Although – unlike smoking – a poor diet mainly only affects the person eating it, the Swedish norm of eating cakes during coffee breaks can make it even harder for those with a sugar addiction to fight it or for those just trying to cut down to change their eating habits.
Of course already you could argue here that people are responsible for their own diets. This is partly true. But it ignores the fact that those who have a sugar addiction may not be able to control their cravings.
Medical student Haroon Bayani is campaigning for fewer cakes in the Swedish workplace. Photo: Private
If we all respected the idea of achieving healthier eating habits, I am sure that we could all have a positive impact. Again we can compare this to the smoking ban and how this has benefited both smokers and non smokers alike in the workplace.
Do you even need sweet snacks with your coffee? Of course the answer is obviously 'no', especially when there are so many long term consequences linked to high sugar consumption: obesity, diabetes, kidney problems.

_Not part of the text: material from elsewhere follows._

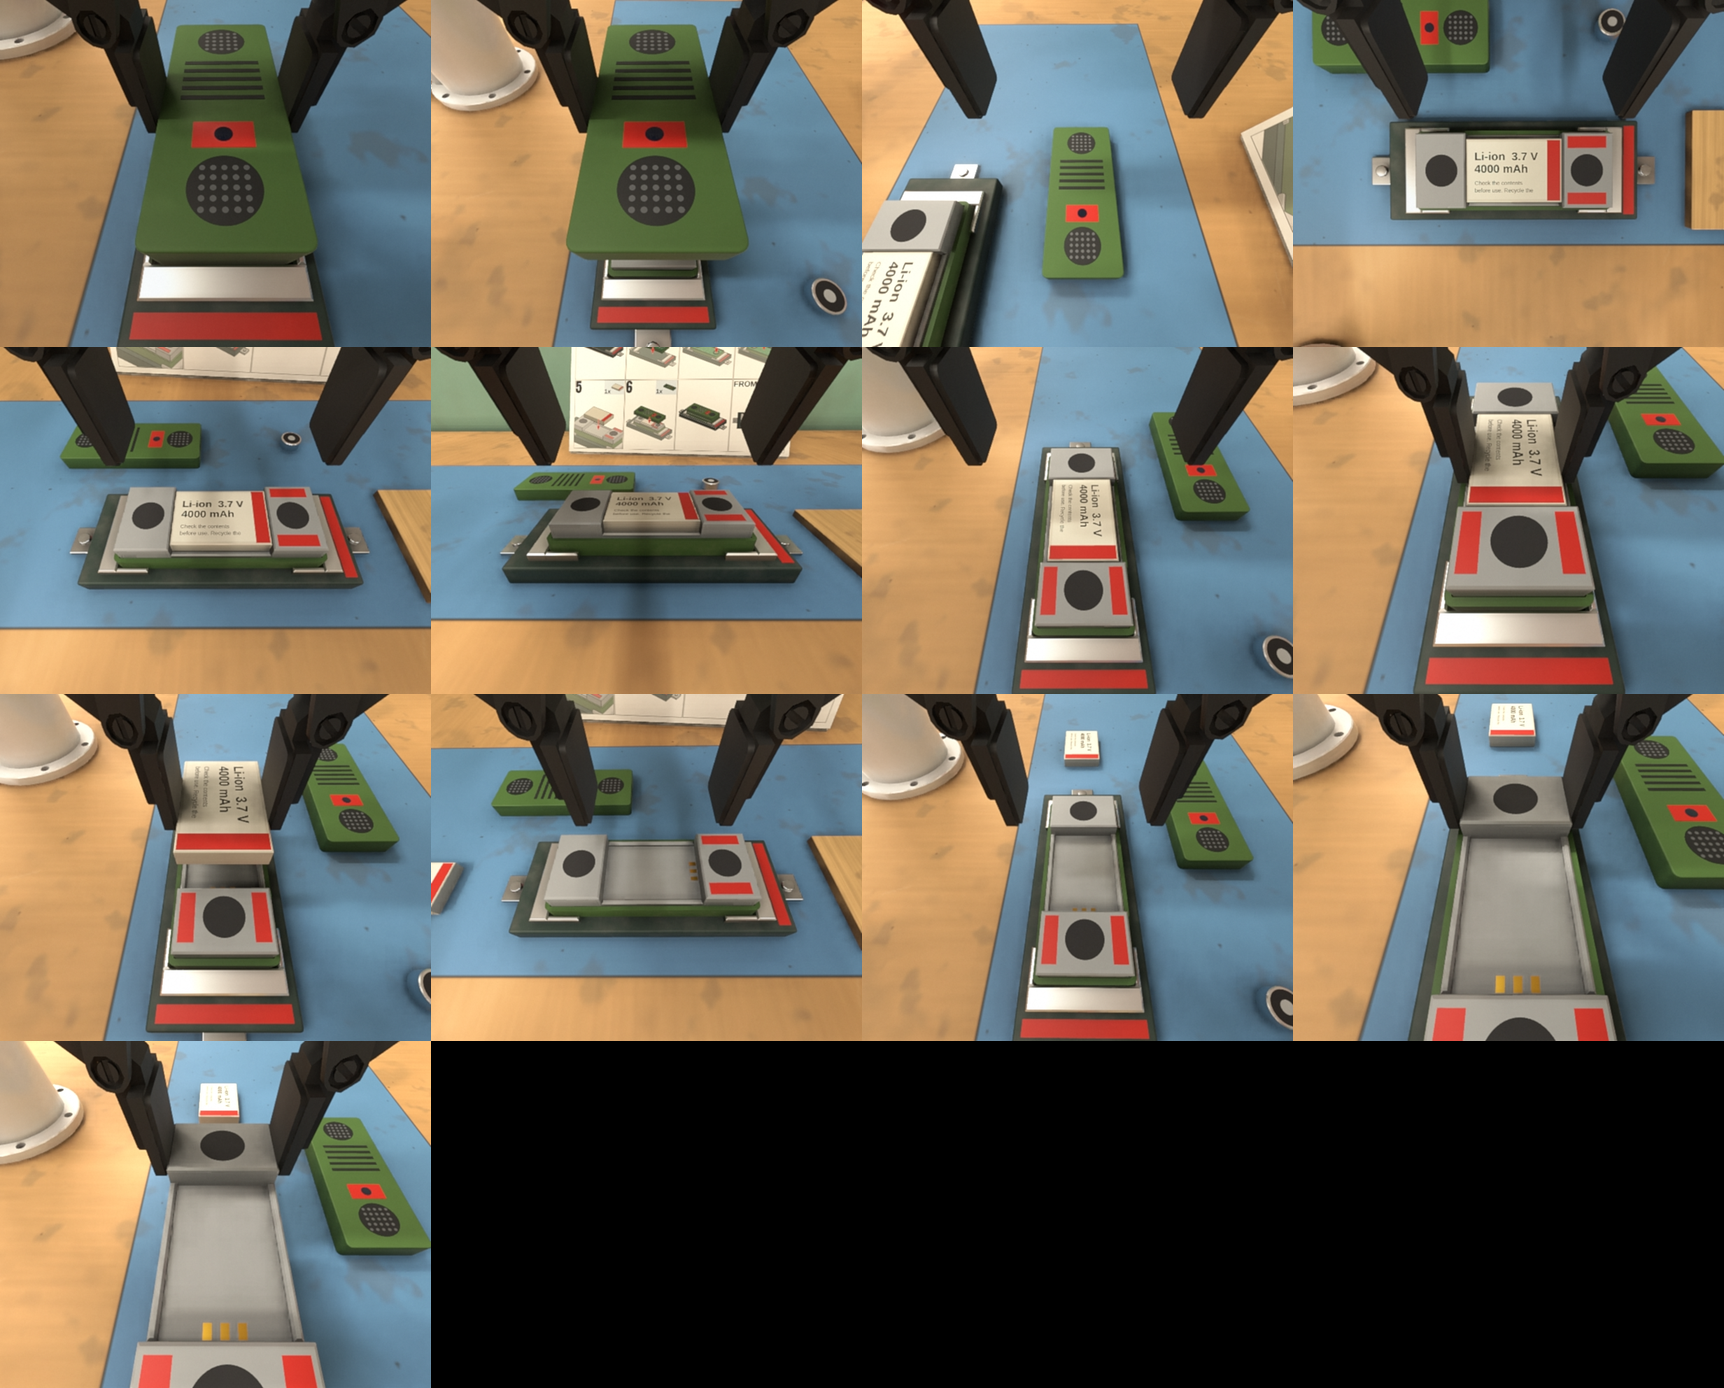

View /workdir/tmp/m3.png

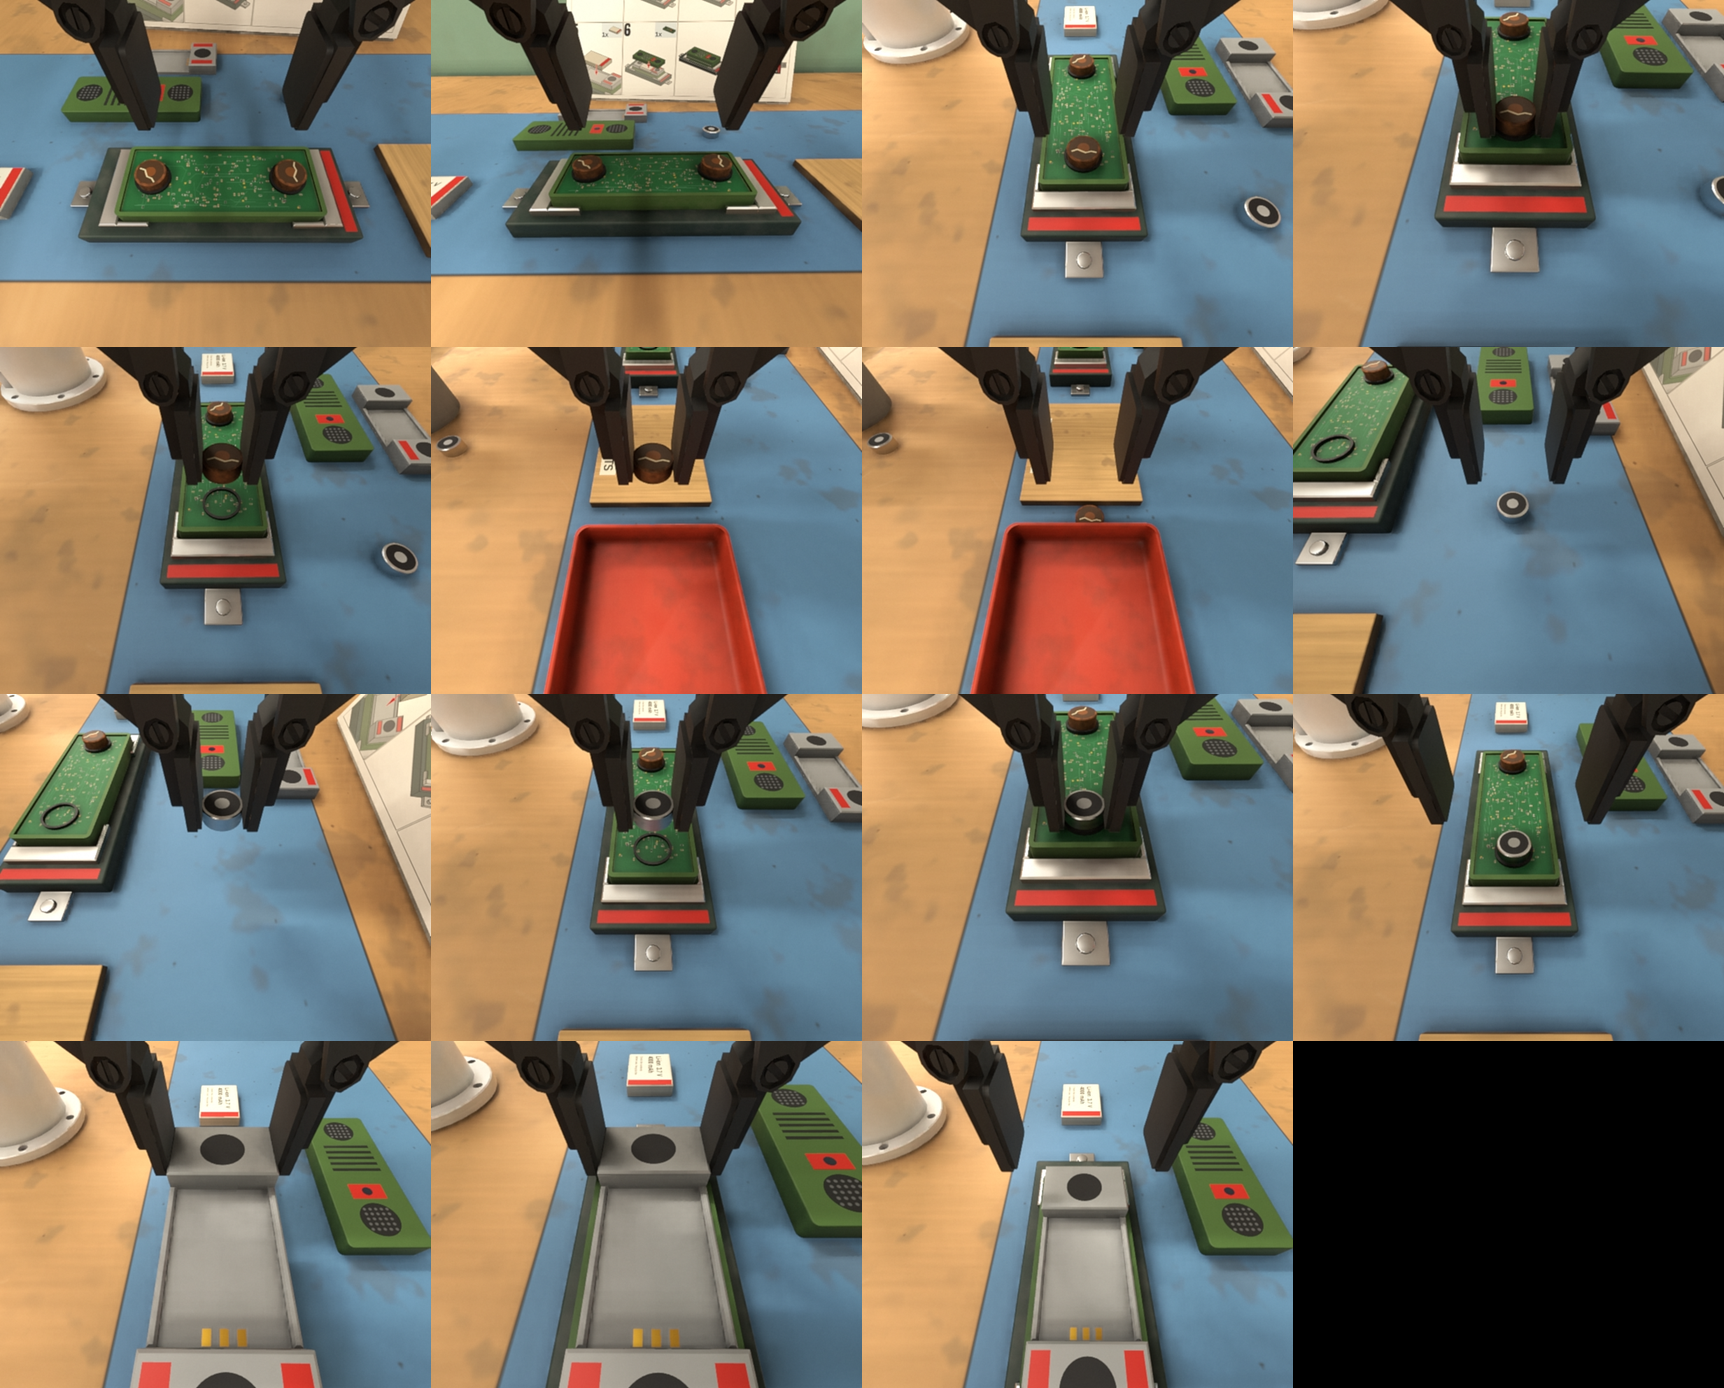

In the short term, we can also experience 'sugar lows' when we get tired just an hour after eating cakes or sweets. This is not optimal in a workplace.
Therefore I believe that cakes and buns should be taken away and replaced with something else, for example nuts or fruit. Or better still, make do with just coffee.
We should not ban sweets. I am not going that far. I believe that both employers and employees have a responsibility to do their best to make the workplace as pleasant as possible, but at the same time they should also try and keep it free from harmful products.
I urge people to dare to feel uncomfortable and to try not to succumb to the lure of cookies. Dare to break 'kaknormen' and pave the way for a much healthier lifestyle.